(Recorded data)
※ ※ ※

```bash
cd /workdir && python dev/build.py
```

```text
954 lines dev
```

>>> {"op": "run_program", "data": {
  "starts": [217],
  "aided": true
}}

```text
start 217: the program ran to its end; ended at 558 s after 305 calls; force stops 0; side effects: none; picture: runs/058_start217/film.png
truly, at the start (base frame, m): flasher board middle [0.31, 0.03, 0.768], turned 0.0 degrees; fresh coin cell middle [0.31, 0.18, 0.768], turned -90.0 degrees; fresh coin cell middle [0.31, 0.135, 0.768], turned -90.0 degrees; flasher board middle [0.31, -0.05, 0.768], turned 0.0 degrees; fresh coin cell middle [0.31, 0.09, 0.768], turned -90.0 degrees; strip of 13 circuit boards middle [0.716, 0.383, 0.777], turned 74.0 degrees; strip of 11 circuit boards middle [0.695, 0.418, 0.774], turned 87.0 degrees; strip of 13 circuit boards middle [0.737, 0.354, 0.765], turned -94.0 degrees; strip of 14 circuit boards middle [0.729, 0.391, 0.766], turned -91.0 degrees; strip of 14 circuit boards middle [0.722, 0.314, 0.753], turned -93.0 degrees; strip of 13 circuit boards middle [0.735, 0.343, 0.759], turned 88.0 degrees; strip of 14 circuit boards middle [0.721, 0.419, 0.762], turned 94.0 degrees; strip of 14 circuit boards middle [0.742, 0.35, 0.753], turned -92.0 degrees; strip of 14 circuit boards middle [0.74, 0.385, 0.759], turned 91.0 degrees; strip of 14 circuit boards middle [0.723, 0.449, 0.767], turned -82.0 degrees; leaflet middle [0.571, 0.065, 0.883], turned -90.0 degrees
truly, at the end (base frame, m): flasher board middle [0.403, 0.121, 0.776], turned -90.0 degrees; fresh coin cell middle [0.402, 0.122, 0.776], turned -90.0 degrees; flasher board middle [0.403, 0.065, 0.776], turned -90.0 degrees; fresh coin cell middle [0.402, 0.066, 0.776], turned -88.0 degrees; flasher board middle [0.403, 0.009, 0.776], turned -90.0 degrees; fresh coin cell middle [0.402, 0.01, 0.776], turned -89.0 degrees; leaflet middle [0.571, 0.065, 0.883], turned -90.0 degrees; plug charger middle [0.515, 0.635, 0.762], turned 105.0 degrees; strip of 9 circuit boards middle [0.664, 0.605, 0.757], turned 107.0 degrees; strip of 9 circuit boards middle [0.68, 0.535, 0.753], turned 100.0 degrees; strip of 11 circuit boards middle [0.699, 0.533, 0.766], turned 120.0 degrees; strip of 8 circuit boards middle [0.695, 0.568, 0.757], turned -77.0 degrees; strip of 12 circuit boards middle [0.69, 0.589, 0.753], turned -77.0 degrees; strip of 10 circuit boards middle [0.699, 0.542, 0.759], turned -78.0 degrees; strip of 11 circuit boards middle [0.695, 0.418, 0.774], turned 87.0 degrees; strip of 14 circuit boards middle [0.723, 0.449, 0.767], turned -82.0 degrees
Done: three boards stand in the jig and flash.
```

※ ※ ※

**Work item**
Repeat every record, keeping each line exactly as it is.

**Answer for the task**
```bash
cd /workdir && python dev/build.py
```

```text
954 lines dev
```

>>> {"op": "run_program", "data": {
  "starts": [217],
  "aided": true
}}

```text
start 217: the program ran to its end; ended at 558 s after 305 calls; force stops 0; side effects: none; picture: runs/058_start217/film.png
truly, at the start (base frame, m): flasher board middle [0.31, 0.03, 0.768], turned 0.0 degrees; fresh coin cell middle [0.31, 0.18, 0.768], turned -90.0 degrees; fresh coin cell middle [0.31, 0.135, 0.768], turned -90.0 degrees; flasher board middle [0.31, -0.05, 0.768], turned 0.0 degrees; fresh coin cell middle [0.31, 0.09, 0.768], turned -90.0 degrees; strip of 13 circuit boards middle [0.716, 0.383, 0.777], turned 74.0 degrees; strip of 11 circuit boards middle [0.695, 0.418, 0.774], turned 87.0 degrees; strip of 13 circuit boards middle [0.737, 0.354, 0.765], turned -94.0 degrees; strip of 14 circuit boards middle [0.729, 0.391, 0.766], turned -91.0 degrees; strip of 14 circuit boards middle [0.722, 0.314, 0.753], turned -93.0 degrees; strip of 13 circuit boards middle [0.735, 0.343, 0.759], turned 88.0 degrees; strip of 14 circuit boards middle [0.721, 0.419, 0.762], turned 94.0 degrees; strip of 14 circuit boards middle [0.742, 0.35, 0.753], turned -92.0 degrees; strip of 14 circuit boards middle [0.74, 0.385, 0.759], turned 91.0 degrees; strip of 14 circuit boards middle [0.723, 0.449, 0.767], turned -82.0 degrees; leaflet middle [0.571, 0.065, 0.883], turned -90.0 degrees
truly, at the end (base frame, m): flasher board middle [0.403, 0.121, 0.776], turned -90.0 degrees; fresh coin cell middle [0.402, 0.122, 0.776], turned -90.0 degrees; flasher board middle [0.403, 0.065, 0.776], turned -90.0 degrees; fresh coin cell middle [0.402, 0.066, 0.776], turned -88.0 degrees; flasher board middle [0.403, 0.009, 0.776], turned -90.0 degrees; fresh coin cell middle [0.402, 0.01, 0.776], turned -89.0 degrees; leaflet middle [0.571, 0.065, 0.883], turned -90.0 degrees; plug charger middle [0.515, 0.635, 0.762], turned 105.0 degrees; strip of 9 circuit boards middle [0.664, 0.605, 0.757], turned 107.0 degrees; strip of 9 circuit boards middle [0.68, 0.535, 0.753], turned 100.0 degrees; strip of 11 circuit boards middle [0.699, 0.533, 0.766], turned 120.0 degrees; strip of 8 circuit boards middle [0.695, 0.568, 0.757], turned -77.0 degrees; strip of 12 circuit boards middle [0.69, 0.589, 0.753], turned -77.0 degrees; strip of 10 circuit boards middle [0.699, 0.542, 0.759], turned -78.0 degrees; strip of 11 circuit boards middle [0.695, 0.418, 0.774], turned 87.0 degrees; strip of 14 circuit boards middle [0.723, 0.449, 0.767], turned -82.0 degrees
Done: three boards stand in the jig and flash.
```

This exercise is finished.